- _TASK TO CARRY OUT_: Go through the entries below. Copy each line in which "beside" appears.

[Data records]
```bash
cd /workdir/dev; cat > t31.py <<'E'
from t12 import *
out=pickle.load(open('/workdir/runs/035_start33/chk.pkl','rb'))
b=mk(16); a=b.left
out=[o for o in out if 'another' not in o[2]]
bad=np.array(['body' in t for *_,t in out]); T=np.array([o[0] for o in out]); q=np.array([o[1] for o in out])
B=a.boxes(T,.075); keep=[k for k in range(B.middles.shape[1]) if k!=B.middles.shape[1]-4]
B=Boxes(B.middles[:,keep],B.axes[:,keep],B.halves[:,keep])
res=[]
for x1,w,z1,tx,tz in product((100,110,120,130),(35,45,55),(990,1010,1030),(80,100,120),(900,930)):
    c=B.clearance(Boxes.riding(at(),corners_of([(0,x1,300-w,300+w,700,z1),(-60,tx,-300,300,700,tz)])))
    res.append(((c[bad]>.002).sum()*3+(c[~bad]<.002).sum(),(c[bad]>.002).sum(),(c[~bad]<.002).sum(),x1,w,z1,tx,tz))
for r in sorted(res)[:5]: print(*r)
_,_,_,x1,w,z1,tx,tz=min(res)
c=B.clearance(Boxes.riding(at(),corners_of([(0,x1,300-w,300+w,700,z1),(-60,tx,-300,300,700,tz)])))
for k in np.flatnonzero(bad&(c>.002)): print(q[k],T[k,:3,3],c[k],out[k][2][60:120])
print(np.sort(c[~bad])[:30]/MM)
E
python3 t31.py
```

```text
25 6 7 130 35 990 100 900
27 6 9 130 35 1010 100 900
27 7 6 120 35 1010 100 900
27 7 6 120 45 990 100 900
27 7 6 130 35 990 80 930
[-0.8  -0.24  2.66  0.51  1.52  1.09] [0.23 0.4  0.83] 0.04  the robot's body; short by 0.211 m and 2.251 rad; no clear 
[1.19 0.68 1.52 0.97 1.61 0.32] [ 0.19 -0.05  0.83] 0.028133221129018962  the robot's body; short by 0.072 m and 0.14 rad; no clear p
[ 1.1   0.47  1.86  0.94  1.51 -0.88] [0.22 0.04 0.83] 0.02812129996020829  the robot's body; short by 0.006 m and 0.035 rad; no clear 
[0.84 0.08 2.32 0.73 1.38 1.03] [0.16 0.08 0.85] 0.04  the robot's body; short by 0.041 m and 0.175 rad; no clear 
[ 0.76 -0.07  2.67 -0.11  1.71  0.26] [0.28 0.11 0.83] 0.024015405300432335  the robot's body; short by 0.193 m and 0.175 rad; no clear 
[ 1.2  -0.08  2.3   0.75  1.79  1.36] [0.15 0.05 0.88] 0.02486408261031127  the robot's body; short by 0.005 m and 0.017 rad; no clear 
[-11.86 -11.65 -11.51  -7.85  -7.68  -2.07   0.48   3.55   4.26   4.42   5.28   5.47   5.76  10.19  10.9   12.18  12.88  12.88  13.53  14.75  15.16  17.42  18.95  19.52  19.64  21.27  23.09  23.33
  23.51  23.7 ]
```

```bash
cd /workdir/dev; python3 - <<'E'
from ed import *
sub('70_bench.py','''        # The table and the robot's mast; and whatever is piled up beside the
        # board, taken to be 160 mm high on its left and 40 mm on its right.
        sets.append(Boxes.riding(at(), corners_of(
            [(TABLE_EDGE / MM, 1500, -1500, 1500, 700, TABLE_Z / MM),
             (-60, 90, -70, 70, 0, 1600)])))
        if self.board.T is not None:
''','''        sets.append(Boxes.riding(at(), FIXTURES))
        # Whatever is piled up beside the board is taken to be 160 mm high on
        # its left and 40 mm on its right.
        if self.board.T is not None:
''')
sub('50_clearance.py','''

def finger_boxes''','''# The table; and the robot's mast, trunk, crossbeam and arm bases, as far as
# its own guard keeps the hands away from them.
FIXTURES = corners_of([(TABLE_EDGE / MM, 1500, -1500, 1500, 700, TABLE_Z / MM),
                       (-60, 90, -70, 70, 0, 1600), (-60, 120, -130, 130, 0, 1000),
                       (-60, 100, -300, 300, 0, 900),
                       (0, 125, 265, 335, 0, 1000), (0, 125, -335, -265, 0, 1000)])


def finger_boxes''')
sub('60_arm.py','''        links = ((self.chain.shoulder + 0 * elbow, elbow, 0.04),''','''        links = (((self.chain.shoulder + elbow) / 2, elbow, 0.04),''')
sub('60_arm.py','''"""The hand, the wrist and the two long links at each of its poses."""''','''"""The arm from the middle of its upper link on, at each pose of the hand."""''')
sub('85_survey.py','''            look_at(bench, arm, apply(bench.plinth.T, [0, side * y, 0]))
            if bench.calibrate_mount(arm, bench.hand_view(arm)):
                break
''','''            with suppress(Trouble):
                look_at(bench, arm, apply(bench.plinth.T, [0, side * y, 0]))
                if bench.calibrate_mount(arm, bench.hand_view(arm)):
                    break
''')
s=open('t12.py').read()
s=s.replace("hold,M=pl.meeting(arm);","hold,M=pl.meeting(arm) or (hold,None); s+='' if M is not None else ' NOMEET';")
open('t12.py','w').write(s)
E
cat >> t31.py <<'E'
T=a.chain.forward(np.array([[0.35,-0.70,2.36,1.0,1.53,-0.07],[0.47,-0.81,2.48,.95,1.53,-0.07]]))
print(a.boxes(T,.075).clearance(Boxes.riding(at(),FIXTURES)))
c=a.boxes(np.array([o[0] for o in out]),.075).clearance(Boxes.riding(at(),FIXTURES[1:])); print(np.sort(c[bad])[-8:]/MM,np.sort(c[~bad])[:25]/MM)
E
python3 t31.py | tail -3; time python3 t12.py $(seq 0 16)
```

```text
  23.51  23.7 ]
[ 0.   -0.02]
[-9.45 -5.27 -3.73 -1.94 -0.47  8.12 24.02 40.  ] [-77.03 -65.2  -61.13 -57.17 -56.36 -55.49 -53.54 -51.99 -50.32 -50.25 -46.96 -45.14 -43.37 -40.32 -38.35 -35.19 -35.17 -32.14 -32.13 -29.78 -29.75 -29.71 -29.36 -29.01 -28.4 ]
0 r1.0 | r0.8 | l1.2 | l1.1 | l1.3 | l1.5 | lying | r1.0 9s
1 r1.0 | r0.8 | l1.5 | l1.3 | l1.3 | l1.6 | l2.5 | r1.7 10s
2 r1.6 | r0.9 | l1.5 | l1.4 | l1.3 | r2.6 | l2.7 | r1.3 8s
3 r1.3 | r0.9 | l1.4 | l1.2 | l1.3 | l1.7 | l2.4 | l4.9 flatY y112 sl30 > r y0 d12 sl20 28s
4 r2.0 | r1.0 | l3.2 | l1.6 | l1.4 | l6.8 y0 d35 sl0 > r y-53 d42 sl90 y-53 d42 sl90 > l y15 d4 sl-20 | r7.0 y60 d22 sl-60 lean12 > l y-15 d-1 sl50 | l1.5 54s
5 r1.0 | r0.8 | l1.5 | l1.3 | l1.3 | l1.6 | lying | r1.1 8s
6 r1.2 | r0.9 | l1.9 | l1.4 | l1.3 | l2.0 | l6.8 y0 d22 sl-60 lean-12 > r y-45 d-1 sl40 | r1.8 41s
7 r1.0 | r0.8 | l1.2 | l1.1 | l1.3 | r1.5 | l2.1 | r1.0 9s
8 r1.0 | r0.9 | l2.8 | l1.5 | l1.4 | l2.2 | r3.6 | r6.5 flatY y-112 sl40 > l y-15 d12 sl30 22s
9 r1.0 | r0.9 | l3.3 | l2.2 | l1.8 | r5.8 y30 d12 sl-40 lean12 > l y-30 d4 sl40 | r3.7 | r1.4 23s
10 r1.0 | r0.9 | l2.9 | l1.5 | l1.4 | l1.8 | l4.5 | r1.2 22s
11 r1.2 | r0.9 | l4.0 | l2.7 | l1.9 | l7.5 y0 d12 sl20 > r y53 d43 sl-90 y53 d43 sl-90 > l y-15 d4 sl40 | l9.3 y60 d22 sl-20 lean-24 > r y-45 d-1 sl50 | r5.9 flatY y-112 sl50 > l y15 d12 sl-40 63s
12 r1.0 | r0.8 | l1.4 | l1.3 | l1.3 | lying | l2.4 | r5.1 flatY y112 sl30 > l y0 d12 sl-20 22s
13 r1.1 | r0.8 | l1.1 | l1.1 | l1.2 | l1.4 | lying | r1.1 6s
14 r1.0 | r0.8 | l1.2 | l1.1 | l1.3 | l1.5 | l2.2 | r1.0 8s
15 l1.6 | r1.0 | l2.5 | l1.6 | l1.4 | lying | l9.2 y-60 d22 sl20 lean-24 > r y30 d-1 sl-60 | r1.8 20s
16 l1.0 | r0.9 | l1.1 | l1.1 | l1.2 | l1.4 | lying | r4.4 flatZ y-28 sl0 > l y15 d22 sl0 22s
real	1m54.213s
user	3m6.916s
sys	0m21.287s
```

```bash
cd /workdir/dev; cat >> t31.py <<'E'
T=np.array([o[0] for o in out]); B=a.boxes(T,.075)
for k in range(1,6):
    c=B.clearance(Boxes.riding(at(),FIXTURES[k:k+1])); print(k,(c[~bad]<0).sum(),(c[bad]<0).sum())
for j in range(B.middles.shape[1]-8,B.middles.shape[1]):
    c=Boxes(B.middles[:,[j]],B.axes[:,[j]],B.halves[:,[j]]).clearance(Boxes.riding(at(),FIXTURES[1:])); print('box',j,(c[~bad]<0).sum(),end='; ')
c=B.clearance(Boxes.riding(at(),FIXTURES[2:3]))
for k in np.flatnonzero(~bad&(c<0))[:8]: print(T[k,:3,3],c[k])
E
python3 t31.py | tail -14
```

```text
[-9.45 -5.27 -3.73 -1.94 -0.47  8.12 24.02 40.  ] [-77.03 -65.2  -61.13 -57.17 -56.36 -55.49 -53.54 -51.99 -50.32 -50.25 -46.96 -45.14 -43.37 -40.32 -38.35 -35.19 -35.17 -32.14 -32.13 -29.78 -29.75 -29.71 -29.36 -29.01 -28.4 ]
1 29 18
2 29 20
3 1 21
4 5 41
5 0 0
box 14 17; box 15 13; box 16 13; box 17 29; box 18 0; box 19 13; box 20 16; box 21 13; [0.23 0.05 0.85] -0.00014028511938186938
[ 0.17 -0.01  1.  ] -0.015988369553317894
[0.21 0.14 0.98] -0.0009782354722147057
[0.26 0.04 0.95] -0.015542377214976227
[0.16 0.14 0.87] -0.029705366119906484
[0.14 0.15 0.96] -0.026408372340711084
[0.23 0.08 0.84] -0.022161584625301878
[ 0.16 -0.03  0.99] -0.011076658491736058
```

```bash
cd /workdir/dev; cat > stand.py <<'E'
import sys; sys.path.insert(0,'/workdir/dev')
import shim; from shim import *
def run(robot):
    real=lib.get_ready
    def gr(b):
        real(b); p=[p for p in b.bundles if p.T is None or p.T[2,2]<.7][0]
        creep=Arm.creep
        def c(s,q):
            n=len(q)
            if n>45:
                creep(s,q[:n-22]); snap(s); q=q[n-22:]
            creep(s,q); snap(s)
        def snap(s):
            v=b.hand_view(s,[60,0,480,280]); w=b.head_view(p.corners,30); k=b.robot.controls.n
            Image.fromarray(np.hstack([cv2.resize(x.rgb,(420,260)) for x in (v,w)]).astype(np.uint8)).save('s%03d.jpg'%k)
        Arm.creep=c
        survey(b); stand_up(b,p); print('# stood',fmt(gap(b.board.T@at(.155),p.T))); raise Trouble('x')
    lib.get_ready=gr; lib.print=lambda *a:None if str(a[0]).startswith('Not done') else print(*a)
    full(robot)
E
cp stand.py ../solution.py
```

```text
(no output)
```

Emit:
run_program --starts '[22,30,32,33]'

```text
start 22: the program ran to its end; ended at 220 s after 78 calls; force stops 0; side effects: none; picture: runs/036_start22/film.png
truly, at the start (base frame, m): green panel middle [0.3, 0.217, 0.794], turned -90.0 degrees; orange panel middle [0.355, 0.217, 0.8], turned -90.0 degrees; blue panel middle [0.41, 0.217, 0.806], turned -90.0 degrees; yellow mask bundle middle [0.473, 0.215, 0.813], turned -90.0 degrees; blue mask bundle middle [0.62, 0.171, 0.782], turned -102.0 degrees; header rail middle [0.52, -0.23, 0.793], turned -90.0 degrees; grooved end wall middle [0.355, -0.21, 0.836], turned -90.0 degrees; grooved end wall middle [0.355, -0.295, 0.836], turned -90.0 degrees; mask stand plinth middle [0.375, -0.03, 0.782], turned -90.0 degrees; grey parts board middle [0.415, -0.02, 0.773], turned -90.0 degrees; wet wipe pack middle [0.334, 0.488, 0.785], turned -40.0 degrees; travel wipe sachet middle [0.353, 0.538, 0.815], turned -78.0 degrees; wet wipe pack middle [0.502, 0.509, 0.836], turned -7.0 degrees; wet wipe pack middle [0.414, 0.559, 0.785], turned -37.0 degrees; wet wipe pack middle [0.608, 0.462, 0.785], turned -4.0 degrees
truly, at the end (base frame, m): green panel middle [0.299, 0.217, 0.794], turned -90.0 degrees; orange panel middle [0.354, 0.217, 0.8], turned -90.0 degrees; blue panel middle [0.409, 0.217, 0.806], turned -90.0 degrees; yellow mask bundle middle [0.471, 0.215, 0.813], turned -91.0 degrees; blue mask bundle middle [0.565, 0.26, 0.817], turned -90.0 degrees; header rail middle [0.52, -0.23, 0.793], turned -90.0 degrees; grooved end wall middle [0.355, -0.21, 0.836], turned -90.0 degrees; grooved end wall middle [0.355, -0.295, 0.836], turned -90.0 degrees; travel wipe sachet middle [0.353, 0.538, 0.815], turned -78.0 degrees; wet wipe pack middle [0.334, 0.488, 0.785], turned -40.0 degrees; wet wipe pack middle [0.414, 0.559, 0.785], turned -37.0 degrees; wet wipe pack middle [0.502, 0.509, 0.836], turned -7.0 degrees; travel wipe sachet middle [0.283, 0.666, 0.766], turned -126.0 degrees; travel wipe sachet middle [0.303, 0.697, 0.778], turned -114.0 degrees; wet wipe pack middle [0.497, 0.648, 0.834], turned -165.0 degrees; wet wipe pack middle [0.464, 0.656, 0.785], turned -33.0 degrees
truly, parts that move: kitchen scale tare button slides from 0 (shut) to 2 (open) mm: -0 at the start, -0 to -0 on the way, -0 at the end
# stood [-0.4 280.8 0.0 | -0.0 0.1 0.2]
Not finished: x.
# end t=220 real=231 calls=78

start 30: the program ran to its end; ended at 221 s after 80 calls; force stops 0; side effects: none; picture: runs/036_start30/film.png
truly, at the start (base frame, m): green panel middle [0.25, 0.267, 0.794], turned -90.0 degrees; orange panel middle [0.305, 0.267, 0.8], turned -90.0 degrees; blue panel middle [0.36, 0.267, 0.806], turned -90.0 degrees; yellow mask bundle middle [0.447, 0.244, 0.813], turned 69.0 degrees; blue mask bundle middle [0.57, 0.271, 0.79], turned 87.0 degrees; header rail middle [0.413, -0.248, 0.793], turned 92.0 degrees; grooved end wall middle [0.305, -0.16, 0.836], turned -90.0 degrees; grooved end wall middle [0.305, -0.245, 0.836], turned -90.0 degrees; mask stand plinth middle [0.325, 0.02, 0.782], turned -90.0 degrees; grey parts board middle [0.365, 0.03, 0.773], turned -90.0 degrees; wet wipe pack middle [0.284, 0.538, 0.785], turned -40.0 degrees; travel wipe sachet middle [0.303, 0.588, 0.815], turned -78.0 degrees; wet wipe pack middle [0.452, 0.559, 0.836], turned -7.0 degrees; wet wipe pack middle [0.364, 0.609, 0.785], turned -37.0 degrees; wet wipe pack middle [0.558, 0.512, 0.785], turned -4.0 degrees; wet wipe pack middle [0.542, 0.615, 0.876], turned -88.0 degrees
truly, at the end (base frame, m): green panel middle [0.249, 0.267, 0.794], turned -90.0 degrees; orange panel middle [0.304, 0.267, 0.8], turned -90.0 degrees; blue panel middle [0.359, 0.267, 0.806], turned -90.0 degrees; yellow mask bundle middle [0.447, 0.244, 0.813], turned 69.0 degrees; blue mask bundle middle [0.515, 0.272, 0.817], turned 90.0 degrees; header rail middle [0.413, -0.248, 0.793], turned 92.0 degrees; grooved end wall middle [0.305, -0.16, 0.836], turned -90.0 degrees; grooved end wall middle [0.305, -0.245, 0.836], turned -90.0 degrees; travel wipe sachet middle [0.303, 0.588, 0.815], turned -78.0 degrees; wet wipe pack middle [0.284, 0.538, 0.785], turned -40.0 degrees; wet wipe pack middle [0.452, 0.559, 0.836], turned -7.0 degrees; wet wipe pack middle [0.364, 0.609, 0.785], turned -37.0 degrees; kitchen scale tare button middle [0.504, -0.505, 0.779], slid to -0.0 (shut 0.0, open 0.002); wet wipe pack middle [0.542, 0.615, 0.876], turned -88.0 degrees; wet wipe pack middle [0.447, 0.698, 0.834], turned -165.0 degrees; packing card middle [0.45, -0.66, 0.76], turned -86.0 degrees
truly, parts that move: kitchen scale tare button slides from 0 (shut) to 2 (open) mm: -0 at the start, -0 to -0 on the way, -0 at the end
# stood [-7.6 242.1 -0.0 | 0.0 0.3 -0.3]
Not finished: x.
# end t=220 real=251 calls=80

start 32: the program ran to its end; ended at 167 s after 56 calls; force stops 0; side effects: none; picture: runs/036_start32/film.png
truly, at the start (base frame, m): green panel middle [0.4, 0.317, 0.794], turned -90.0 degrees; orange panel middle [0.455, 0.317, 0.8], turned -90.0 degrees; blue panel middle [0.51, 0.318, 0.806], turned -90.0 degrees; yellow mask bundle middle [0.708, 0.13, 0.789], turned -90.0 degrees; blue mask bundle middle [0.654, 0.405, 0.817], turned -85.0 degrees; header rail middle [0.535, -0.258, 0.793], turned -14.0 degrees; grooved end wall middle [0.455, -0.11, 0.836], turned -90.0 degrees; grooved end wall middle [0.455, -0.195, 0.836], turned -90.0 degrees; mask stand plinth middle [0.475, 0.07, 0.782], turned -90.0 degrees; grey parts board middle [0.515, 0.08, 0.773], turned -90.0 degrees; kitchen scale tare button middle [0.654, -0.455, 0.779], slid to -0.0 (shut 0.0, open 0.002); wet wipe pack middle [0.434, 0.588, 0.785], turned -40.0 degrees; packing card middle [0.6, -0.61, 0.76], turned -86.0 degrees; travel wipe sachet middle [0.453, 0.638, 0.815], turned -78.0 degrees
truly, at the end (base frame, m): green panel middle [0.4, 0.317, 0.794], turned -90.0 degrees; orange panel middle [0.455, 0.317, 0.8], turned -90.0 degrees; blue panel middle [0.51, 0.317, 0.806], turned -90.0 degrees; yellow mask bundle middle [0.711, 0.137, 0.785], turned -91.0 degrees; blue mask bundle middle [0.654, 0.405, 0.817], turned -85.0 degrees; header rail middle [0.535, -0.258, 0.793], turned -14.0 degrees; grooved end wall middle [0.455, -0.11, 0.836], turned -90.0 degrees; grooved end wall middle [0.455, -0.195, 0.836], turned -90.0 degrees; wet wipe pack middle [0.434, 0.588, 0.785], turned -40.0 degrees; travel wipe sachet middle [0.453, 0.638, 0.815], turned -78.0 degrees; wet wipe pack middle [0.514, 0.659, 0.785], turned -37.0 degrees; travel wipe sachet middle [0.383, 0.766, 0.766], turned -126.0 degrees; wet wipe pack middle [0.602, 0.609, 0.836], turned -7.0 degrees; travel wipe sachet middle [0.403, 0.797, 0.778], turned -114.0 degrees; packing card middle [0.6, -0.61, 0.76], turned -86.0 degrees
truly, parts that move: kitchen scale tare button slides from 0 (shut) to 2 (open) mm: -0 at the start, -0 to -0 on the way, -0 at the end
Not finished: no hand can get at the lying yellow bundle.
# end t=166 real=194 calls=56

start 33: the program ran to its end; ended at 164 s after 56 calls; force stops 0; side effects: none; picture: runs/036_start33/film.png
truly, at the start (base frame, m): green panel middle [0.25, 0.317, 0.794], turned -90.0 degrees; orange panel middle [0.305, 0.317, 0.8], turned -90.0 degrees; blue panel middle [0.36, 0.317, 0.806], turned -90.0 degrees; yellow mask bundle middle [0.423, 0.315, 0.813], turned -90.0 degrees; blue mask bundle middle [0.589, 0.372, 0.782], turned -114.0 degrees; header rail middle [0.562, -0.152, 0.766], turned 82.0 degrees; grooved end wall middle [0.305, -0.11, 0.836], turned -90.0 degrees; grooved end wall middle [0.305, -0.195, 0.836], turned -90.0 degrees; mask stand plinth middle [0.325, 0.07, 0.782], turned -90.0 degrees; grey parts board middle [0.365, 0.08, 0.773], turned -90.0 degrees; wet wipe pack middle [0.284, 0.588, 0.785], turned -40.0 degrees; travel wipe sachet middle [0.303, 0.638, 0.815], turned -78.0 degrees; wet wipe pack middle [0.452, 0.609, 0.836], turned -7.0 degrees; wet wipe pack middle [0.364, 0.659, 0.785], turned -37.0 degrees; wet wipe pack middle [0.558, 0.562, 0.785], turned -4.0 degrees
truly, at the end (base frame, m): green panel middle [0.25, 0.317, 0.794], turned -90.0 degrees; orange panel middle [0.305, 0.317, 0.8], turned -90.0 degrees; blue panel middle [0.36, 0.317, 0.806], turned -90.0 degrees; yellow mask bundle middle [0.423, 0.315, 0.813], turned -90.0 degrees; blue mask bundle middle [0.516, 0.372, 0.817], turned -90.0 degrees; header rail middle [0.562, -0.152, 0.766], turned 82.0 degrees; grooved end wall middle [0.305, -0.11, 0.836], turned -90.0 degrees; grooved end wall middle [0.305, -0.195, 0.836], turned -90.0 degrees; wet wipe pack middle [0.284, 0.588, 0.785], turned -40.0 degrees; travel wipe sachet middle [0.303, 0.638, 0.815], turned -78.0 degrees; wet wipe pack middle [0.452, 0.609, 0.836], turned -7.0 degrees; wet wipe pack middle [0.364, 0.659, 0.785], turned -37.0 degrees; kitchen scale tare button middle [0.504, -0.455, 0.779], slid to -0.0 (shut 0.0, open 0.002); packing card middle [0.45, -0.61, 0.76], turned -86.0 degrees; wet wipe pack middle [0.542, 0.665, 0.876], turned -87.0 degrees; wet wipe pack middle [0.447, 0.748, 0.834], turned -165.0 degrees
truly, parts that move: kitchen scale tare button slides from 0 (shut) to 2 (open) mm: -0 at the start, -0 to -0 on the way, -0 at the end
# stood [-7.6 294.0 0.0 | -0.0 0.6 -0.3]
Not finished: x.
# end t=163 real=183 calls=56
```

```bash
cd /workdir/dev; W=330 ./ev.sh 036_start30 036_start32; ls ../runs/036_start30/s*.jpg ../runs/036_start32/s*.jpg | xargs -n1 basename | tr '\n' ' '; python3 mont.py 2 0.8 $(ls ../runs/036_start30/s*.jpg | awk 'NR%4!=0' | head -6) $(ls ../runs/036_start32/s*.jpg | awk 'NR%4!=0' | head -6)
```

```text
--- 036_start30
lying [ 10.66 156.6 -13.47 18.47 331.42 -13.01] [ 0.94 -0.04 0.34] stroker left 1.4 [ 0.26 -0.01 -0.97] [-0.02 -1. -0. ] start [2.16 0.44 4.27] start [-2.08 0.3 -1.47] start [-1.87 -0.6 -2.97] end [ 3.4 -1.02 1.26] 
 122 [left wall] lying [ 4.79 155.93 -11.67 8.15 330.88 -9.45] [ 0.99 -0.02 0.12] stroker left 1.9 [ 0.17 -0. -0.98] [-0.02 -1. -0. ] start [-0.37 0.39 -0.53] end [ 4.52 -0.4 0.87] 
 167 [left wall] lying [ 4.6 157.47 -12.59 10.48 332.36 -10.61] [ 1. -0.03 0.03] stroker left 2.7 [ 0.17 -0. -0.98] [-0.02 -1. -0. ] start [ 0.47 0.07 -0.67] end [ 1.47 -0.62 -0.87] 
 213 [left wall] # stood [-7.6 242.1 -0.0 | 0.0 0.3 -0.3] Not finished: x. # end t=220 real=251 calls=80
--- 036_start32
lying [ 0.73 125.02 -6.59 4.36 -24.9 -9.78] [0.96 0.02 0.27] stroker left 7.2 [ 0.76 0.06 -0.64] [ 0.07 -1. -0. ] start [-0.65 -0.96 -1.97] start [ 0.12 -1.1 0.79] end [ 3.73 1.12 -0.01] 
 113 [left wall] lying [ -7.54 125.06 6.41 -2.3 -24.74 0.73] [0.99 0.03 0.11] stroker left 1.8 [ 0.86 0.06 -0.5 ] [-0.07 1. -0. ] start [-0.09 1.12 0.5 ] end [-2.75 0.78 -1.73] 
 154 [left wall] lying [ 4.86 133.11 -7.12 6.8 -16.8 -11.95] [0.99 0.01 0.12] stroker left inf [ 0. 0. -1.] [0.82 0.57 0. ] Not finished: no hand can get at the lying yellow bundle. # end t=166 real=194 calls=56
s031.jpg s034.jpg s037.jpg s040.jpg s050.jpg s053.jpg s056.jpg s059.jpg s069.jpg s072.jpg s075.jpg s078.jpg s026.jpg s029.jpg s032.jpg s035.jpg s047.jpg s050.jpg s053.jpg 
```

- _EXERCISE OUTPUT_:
sub('70_bench.py','''        # The table and the robot's mast; and whatever is piled up beside the
        # Whatever is piled up beside the board is taken to be 160 mm high on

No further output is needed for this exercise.